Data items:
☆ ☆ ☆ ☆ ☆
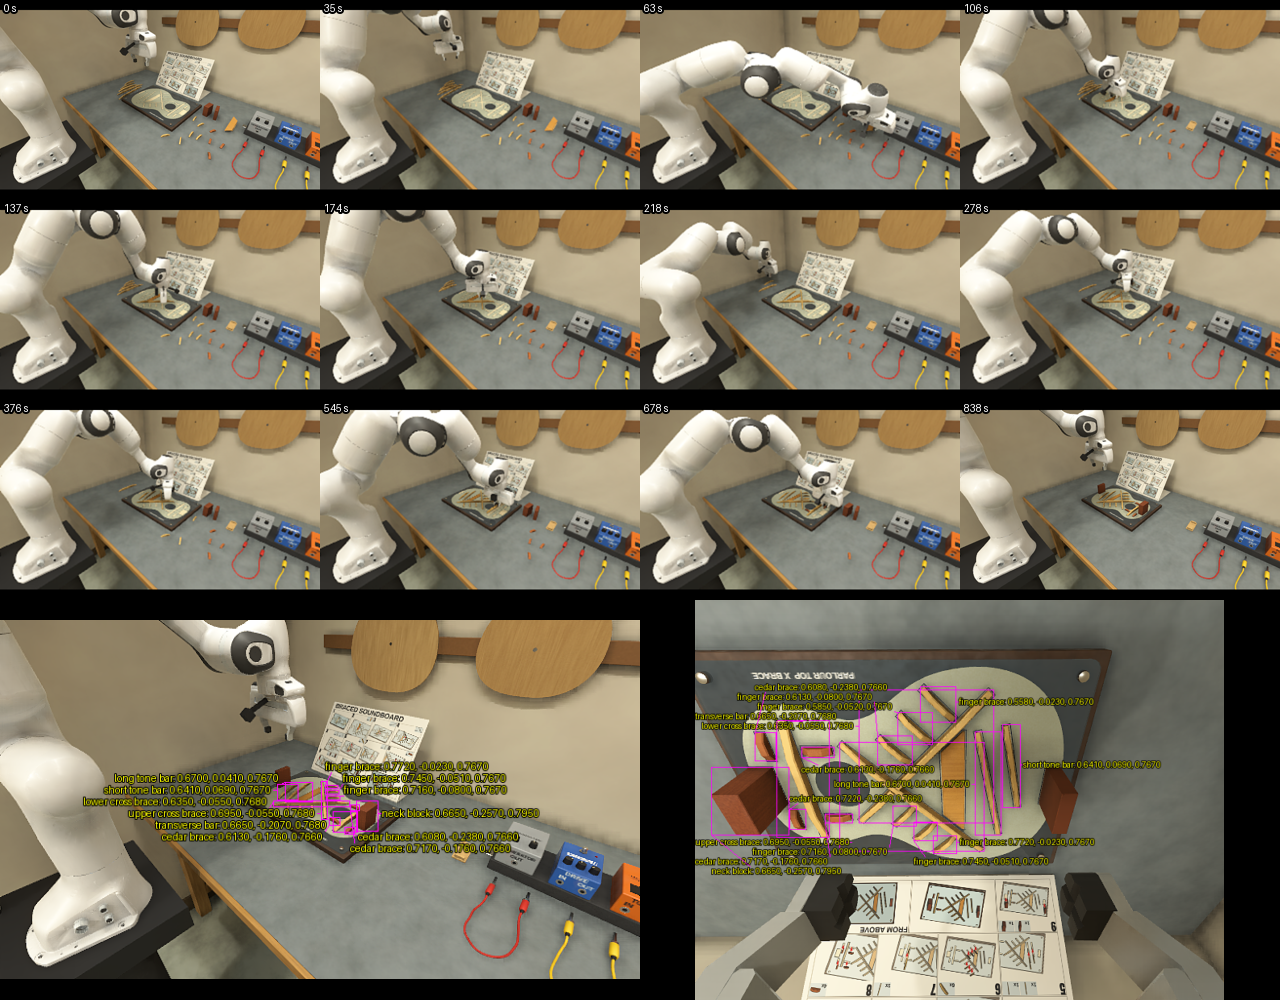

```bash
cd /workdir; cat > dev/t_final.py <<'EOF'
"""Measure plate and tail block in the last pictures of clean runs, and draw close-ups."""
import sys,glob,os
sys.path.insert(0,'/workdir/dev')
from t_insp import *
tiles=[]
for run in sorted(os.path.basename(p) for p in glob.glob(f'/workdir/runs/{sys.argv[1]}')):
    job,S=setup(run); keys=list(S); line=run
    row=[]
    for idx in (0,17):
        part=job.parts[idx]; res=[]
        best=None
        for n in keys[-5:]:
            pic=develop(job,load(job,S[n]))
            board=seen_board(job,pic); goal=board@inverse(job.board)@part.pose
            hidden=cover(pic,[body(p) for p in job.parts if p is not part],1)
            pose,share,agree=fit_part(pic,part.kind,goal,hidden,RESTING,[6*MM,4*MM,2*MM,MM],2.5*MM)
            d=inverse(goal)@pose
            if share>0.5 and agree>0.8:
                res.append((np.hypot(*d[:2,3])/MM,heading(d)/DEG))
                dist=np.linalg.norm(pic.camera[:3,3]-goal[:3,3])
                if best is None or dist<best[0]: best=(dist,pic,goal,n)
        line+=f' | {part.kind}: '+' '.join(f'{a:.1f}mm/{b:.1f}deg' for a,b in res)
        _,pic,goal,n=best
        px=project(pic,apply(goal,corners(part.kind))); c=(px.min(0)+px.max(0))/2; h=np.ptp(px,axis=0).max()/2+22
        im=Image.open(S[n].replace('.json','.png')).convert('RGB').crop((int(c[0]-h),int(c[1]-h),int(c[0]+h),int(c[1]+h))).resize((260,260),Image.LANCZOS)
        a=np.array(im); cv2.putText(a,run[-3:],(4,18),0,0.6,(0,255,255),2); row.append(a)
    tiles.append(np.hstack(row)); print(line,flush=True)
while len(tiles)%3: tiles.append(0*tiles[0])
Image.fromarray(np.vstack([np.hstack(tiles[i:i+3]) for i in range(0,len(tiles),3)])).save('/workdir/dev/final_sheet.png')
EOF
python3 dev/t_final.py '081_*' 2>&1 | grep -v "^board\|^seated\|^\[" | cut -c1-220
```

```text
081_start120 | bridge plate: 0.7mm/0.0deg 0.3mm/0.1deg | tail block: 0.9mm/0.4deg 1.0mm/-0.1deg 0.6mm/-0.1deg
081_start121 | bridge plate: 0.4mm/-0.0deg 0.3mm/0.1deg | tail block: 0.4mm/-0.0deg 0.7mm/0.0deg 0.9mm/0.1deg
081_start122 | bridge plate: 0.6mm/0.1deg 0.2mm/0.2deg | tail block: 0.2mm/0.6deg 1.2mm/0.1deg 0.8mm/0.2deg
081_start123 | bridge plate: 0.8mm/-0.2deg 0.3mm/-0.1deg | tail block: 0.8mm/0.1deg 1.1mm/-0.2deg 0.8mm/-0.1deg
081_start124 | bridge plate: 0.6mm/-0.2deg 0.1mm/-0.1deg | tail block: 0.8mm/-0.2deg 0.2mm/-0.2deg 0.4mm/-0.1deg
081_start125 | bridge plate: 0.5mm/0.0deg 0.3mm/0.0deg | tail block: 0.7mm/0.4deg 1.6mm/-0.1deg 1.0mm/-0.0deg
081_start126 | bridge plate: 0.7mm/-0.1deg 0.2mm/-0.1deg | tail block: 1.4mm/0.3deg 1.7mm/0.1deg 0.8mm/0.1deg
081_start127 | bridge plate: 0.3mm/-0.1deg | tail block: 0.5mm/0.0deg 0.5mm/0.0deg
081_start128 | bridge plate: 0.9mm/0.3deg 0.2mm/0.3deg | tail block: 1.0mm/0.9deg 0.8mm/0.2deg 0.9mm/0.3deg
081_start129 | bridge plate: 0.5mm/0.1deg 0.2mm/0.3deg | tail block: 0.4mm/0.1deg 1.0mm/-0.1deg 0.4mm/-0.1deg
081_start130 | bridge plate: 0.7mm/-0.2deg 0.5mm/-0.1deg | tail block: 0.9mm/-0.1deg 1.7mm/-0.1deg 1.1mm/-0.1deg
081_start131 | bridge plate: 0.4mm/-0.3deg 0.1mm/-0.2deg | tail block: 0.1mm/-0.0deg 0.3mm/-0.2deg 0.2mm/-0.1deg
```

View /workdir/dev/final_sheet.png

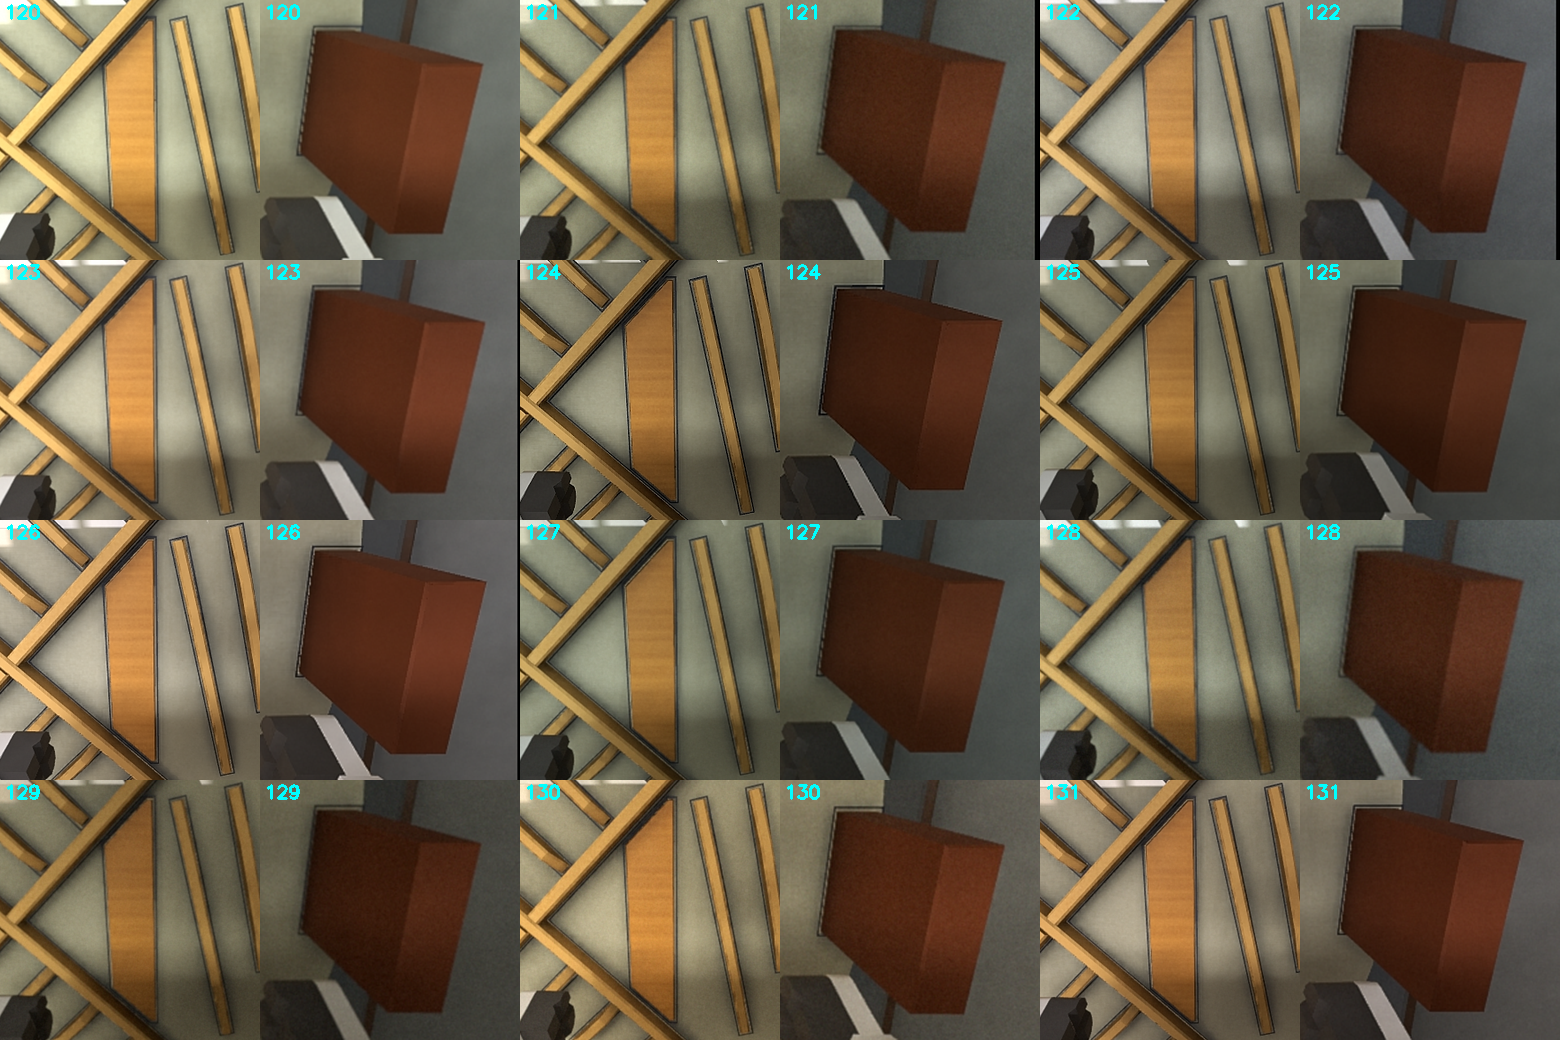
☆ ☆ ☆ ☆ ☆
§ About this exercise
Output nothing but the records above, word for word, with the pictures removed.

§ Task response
```bash
cd /workdir; cat > dev/t_final.py <<'EOF'
"""Measure plate and tail block in the last pictures of clean runs, and draw close-ups."""
import sys,glob,os
sys.path.insert(0,'/workdir/dev')
from t_insp import *
tiles=[]
for run in sorted(os.path.basename(p) for p in glob.glob(f'/workdir/runs/{sys.argv[1]}')):
    job,S=setup(run); keys=list(S); line=run
    row=[]
    for idx in (0,17):
        part=job.parts[idx]; res=[]
        best=None
        for n in keys[-5:]:
            pic=develop(job,load(job,S[n]))
            board=seen_board(job,pic); goal=board@inverse(job.board)@part.pose
            hidden=cover(pic,[body(p) for p in job.parts if p is not part],1)
            pose,share,agree=fit_part(pic,part.kind,goal,hidden,RESTING,[6*MM,4*MM,2*MM,MM],2.5*MM)
            d=inverse(goal)@pose
            if share>0.5 and agree>0.8:
                res.append((np.hypot(*d[:2,3])/MM,heading(d)/DEG))
                dist=np.linalg.norm(pic.camera[:3,3]-goal[:3,3])
                if best is None or dist<best[0]: best=(dist,pic,goal,n)
        line+=f' | {part.kind}: '+' '.join(f'{a:.1f}mm/{b:.1f}deg' for a,b in res)
        _,pic,goal,n=best
        px=project(pic,apply(goal,corners(part.kind))); c=(px.min(0)+px.max(0))/2; h=np.ptp(px,axis=0).max()/2+22
        im=Image.open(S[n].replace('.json','.png')).convert('RGB').crop((int(c[0]-h),int(c[1]-h),int(c[0]+h),int(c[1]+h))).resize((260,260),Image.LANCZOS)
        a=np.array(im); cv2.putText(a,run[-3:],(4,18),0,0.6,(0,255,255),2); row.append(a)
    tiles.append(np.hstack(row)); print(line,flush=True)
while len(tiles)%3: tiles.append(0*tiles[0])
Image.fromarray(np.vstack([np.hstack(tiles[i:i+3]) for i in range(0,len(tiles),3)])).save('/workdir/dev/final_sheet.png')
EOF
python3 dev/t_final.py '081_*' 2>&1 | grep -v "^board\|^seated\|^\[" | cut -c1-220
```

```text
081_start120 | bridge plate: 0.7mm/0.0deg 0.3mm/0.1deg | tail block: 0.9mm/0.4deg 1.0mm/-0.1deg 0.6mm/-0.1deg
081_start121 | bridge plate: 0.4mm/-0.0deg 0.3mm/0.1deg | tail block: 0.4mm/-0.0deg 0.7mm/0.0deg 0.9mm/0.1deg
081_start122 | bridge plate: 0.6mm/0.1deg 0.2mm/0.2deg | tail block: 0.2mm/0.6deg 1.2mm/0.1deg 0.8mm/0.2deg
081_start123 | bridge plate: 0.8mm/-0.2deg 0.3mm/-0.1deg | tail block: 0.8mm/0.1deg 1.1mm/-0.2deg 0.8mm/-0.1deg
081_start124 | bridge plate: 0.6mm/-0.2deg 0.1mm/-0.1deg | tail block: 0.8mm/-0.2deg 0.2mm/-0.2deg 0.4mm/-0.1deg
081_start125 | bridge plate: 0.5mm/0.0deg 0.3mm/0.0deg | tail block: 0.7mm/0.4deg 1.6mm/-0.1deg 1.0mm/-0.0deg
081_start126 | bridge plate: 0.7mm/-0.1deg 0.2mm/-0.1deg | tail block: 1.4mm/0.3deg 1.7mm/0.1deg 0.8mm/0.1deg
081_start127 | bridge plate: 0.3mm/-0.1deg | tail block: 0.5mm/0.0deg 0.5mm/0.0deg
081_start128 | bridge plate: 0.9mm/0.3deg 0.2mm/0.3deg | tail block: 1.0mm/0.9deg 0.8mm/0.2deg 0.9mm/0.3deg
081_start129 | bridge plate: 0.5mm/0.1deg 0.2mm/0.3deg | tail block: 0.4mm/0.1deg 1.0mm/-0.1deg 0.4mm/-0.1deg
081_start130 | bridge plate: 0.7mm/-0.2deg 0.5mm/-0.1deg | tail block: 0.9mm/-0.1deg 1.7mm/-0.1deg 1.1mm/-0.1deg
081_start131 | bridge plate: 0.4mm/-0.3deg 0.1mm/-0.2deg | tail block: 0.1mm/-0.0deg 0.3mm/-0.2deg 0.2mm/-0.1deg
```

View /workdir/dev/final_sheet.png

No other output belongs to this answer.